Here we explore the implications of our TRM for ecosystems and for the future of insect biodiversity.
Task 4.1: A resilience risk map for insect-mediated ecosystem functions. Species are often the focus within conservation biology, but system-level properties determine the delivery and resilience of ecosystems and natural capital. Combining our best estimates of recent (T3.3) and historical (T3.4) changes in insect biodiversity with data on functional traits (T1.4), we will quantify changes in the structure of multivariate trait space over time, to infer resilience of ecosystem function.

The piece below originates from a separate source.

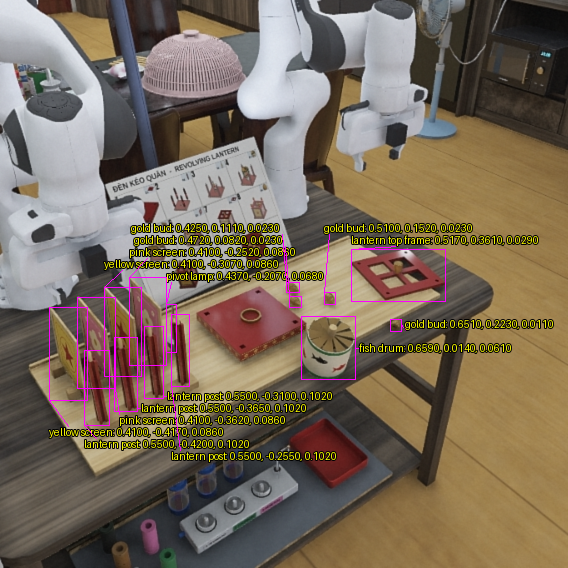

Task 4.2: Network properties and ecosystem stability. The structure and complexity of biotic interactions among species of different functional guilds plays a fundamental role in community organisation and ecosystem stability. Here we seek to tease apart the significance of biological interactions as both a predictor of insect declines and a determinant of resilience.
- What are the leverage points of network (re)configuration? Ecosystem resilience and robustness in response to species loss/gain, as well as changing interaction strength, will be formulated using the modelling framework of Adaptive Dynamics, with options of interaction rewiring and species (categorized in trait space) addition or removal. We will test for cascading effects using knowledge from the TRM about covariance in threat-response relationships of functional groups, combined with well-resolved quantitative ecological networks (T1.5). Specifically, we will explore, using simulations, the effects of selective species removal on the topology and stability of ecological networks (e.g. connectance, modularity and nestedness) and biomass flux between guilds. We will extend this concept to explore cascades between networks - cross-ecosystem subsidies - that result from species existing in multiple ecosystems across their life-cycle (e.g. Odonata), and how life-history switch points respond to changes in network components.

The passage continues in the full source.